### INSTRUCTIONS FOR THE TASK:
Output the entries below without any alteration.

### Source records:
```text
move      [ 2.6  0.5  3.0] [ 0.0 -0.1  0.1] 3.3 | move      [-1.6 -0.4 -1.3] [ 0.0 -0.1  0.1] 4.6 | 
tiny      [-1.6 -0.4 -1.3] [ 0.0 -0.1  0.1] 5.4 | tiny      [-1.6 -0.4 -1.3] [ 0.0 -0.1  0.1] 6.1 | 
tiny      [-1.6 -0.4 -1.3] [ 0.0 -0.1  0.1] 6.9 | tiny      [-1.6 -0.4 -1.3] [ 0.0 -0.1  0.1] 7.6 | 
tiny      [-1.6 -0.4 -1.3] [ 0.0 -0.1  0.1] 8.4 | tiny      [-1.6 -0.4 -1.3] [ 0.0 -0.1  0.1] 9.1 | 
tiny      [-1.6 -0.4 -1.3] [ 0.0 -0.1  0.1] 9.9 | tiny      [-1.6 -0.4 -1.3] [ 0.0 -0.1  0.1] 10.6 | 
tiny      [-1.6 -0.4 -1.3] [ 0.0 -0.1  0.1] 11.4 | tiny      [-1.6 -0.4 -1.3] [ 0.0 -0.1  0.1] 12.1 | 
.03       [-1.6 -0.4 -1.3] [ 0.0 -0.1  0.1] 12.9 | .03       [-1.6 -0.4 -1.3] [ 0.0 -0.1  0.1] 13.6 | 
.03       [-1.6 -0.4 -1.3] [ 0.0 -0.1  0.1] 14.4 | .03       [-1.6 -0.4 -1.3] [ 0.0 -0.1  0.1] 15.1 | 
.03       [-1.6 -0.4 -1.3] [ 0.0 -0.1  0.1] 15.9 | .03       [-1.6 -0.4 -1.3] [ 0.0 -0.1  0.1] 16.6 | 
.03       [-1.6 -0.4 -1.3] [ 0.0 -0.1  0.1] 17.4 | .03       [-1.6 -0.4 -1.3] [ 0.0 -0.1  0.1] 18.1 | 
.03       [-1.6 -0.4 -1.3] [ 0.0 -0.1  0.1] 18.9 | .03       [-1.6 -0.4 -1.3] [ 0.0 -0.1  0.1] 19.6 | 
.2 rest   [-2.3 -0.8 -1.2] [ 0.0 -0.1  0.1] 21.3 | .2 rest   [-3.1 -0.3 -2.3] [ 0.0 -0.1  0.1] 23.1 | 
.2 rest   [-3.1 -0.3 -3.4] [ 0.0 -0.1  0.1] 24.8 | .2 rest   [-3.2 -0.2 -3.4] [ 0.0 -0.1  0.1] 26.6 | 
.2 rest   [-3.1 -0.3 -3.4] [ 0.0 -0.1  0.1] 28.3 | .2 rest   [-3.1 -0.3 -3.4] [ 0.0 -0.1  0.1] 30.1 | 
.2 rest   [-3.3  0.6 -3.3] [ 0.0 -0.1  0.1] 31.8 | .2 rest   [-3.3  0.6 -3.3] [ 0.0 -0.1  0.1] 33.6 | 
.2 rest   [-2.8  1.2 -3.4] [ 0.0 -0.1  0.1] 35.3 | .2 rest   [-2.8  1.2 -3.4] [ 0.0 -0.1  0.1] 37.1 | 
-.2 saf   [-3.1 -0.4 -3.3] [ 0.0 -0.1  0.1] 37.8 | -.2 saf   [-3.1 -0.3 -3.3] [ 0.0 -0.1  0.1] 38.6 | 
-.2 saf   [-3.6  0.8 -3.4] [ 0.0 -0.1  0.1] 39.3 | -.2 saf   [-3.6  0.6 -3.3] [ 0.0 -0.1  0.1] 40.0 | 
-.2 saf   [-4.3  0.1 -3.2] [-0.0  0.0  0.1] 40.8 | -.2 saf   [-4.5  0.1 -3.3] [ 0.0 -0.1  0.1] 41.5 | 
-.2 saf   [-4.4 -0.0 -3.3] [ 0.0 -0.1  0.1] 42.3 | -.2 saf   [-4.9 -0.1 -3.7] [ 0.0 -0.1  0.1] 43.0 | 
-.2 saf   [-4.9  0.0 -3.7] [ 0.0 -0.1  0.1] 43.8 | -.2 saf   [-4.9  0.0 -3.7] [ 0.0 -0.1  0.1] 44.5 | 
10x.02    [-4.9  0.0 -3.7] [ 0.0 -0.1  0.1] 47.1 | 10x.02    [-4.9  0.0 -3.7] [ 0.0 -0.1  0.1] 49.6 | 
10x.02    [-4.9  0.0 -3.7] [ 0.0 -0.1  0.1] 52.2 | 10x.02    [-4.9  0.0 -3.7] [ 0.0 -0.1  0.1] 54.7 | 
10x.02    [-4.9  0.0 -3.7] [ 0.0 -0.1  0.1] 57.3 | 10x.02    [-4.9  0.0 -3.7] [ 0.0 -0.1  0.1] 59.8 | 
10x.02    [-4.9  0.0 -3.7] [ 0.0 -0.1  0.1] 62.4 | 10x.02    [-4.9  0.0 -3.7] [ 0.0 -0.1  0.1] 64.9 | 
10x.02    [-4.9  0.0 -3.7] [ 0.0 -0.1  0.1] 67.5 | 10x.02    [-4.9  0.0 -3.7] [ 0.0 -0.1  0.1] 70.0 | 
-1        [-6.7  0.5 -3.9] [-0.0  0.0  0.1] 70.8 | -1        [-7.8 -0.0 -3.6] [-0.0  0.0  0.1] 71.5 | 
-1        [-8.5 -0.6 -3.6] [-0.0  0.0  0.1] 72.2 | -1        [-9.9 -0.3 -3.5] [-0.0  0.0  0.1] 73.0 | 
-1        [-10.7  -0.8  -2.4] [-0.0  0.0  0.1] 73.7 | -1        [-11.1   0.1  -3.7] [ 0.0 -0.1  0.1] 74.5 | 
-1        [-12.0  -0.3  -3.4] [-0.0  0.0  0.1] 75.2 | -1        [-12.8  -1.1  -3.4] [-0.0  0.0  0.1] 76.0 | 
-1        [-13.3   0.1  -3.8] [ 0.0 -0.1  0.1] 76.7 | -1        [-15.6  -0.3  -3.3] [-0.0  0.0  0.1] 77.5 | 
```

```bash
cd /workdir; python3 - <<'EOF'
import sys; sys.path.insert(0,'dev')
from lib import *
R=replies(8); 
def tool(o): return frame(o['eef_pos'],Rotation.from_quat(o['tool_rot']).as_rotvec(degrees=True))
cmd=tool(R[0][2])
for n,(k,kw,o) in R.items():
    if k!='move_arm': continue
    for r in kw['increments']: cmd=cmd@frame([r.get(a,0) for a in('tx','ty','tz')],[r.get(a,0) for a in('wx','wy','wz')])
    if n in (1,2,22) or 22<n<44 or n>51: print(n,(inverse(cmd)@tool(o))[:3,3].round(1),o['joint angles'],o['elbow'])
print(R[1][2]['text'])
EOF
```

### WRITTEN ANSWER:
```text
move      [ 2.6  0.5  3.0] [ 0.0 -0.1  0.1] 3.3 | move      [-1.6 -0.4 -1.3] [ 0.0 -0.1  0.1] 4.6 | 
tiny      [-1.6 -0.4 -1.3] [ 0.0 -0.1  0.1] 5.4 | tiny      [-1.6 -0.4 -1.3] [ 0.0 -0.1  0.1] 6.1 | 
tiny      [-1.6 -0.4 -1.3] [ 0.0 -0.1  0.1] 6.9 | tiny      [-1.6 -0.4 -1.3] [ 0.0 -0.1  0.1] 7.6 | 
tiny      [-1.6 -0.4 -1.3] [ 0.0 -0.1  0.1] 8.4 | tiny      [-1.6 -0.4 -1.3] [ 0.0 -0.1  0.1] 9.1 | 
tiny      [-1.6 -0.4 -1.3] [ 0.0 -0.1  0.1] 9.9 | tiny      [-1.6 -0.4 -1.3] [ 0.0 -0.1  0.1] 10.6 | 
tiny      [-1.6 -0.4 -1.3] [ 0.0 -0.1  0.1] 11.4 | tiny      [-1.6 -0.4 -1.3] [ 0.0 -0.1  0.1] 12.1 | 
.03       [-1.6 -0.4 -1.3] [ 0.0 -0.1  0.1] 12.9 | .03       [-1.6 -0.4 -1.3] [ 0.0 -0.1  0.1] 13.6 | 
.03       [-1.6 -0.4 -1.3] [ 0.0 -0.1  0.1] 14.4 | .03       [-1.6 -0.4 -1.3] [ 0.0 -0.1  0.1] 15.1 | 
.03       [-1.6 -0.4 -1.3] [ 0.0 -0.1  0.1] 15.9 | .03       [-1.6 -0.4 -1.3] [ 0.0 -0.1  0.1] 16.6 | 
.03       [-1.6 -0.4 -1.3] [ 0.0 -0.1  0.1] 17.4 | .03       [-1.6 -0.4 -1.3] [ 0.0 -0.1  0.1] 18.1 | 
.03       [-1.6 -0.4 -1.3] [ 0.0 -0.1  0.1] 18.9 | .03       [-1.6 -0.4 -1.3] [ 0.0 -0.1  0.1] 19.6 | 
.2 rest   [-2.3 -0.8 -1.2] [ 0.0 -0.1  0.1] 21.3 | .2 rest   [-3.1 -0.3 -2.3] [ 0.0 -0.1  0.1] 23.1 | 
.2 rest   [-3.1 -0.3 -3.4] [ 0.0 -0.1  0.1] 24.8 | .2 rest   [-3.2 -0.2 -3.4] [ 0.0 -0.1  0.1] 26.6 | 
.2 rest   [-3.1 -0.3 -3.4] [ 0.0 -0.1  0.1] 28.3 | .2 rest   [-3.1 -0.3 -3.4] [ 0.0 -0.1  0.1] 30.1 | 
.2 rest   [-3.3  0.6 -3.3] [ 0.0 -0.1  0.1] 31.8 | .2 rest   [-3.3  0.6 -3.3] [ 0.0 -0.1  0.1] 33.6 | 
.2 rest   [-2.8  1.2 -3.4] [ 0.0 -0.1  0.1] 35.3 | .2 rest   [-2.8  1.2 -3.4] [ 0.0 -0.1  0.1] 37.1 | 
-.2 saf   [-3.1 -0.4 -3.3] [ 0.0 -0.1  0.1] 37.8 | -.2 saf   [-3.1 -0.3 -3.3] [ 0.0 -0.1  0.1] 38.6 | 
-.2 saf   [-3.6  0.8 -3.4] [ 0.0 -0.1  0.1] 39.3 | -.2 saf   [-3.6  0.6 -3.3] [ 0.0 -0.1  0.1] 40.0 | 
-.2 saf   [-4.3  0.1 -3.2] [-0.0  0.0  0.1] 40.8 | -.2 saf   [-4.5  0.1 -3.3] [ 0.0 -0.1  0.1] 41.5 | 
-.2 saf   [-4.4 -0.0 -3.3] [ 0.0 -0.1  0.1] 42.3 | -.2 saf   [-4.9 -0.1 -3.7] [ 0.0 -0.1  0.1] 43.0 | 
-.2 saf   [-4.9  0.0 -3.7] [ 0.0 -0.1  0.1] 43.8 | -.2 saf   [-4.9  0.0 -3.7] [ 0.0 -0.1  0.1] 44.5 | 
10x.02    [-4.9  0.0 -3.7] [ 0.0 -0.1  0.1] 47.1 | 10x.02    [-4.9  0.0 -3.7] [ 0.0 -0.1  0.1] 49.6 | 
10x.02    [-4.9  0.0 -3.7] [ 0.0 -0.1  0.1] 52.2 | 10x.02    [-4.9  0.0 -3.7] [ 0.0 -0.1  0.1] 54.7 | 
10x.02    [-4.9  0.0 -3.7] [ 0.0 -0.1  0.1] 57.3 | 10x.02    [-4.9  0.0 -3.7] [ 0.0 -0.1  0.1] 59.8 | 
10x.02    [-4.9  0.0 -3.7] [ 0.0 -0.1  0.1] 62.4 | 10x.02    [-4.9  0.0 -3.7] [ 0.0 -0.1  0.1] 64.9 | 
10x.02    [-4.9  0.0 -3.7] [ 0.0 -0.1  0.1] 67.5 | 10x.02    [-4.9  0.0 -3.7] [ 0.0 -0.1  0.1] 70.0 | 
-1        [-6.7  0.5 -3.9] [-0.0  0.0  0.1] 70.8 | -1        [-7.8 -0.0 -3.6] [-0.0  0.0  0.1] 71.5 | 
-1        [-8.5 -0.6 -3.6] [-0.0  0.0  0.1] 72.2 | -1        [-9.9 -0.3 -3.5] [-0.0  0.0  0.1] 73.0 | 
-1        [-10.7  -0.8  -2.4] [-0.0  0.0  0.1] 73.7 | -1        [-11.1   0.1  -3.7] [ 0.0 -0.1  0.1] 74.5 | 
-1        [-12.0  -0.3  -3.4] [-0.0  0.0  0.1] 75.2 | -1        [-12.8  -1.1  -3.4] [-0.0  0.0  0.1] 76.0 | 
-1        [-13.3   0.1  -3.8] [ 0.0 -0.1  0.1] 76.7 | -1        [-15.6  -0.3  -3.3] [-0.0  0.0  0.1] 77.5 | 
```

```bash
cd /workdir; python3 - <<'EOF'
import sys; sys.path.insert(0,'dev')
from lib import *
R=replies(8); 
def tool(o): return frame(o['eef_pos'],Rotation.from_quat(o['tool_rot']).as_rotvec(degrees=True))
cmd=tool(R[0][2])
for n,(k,kw,o) in R.items():
    if k!='move_arm': continue
    for r in kw['increments']: cmd=cmd@frame([r.get(a,0) for a in('tx','ty','tz')],[r.get(a,0) for a in('wx','wy','wz')])
    if n in (1,2,22) or 22<n<44 or n>51: print(n,(inverse(cmd)@tool(o))[:3,3].round(1),o['joint angles'],o['elbow'])
print(R[1][2]['text'])
EOF
```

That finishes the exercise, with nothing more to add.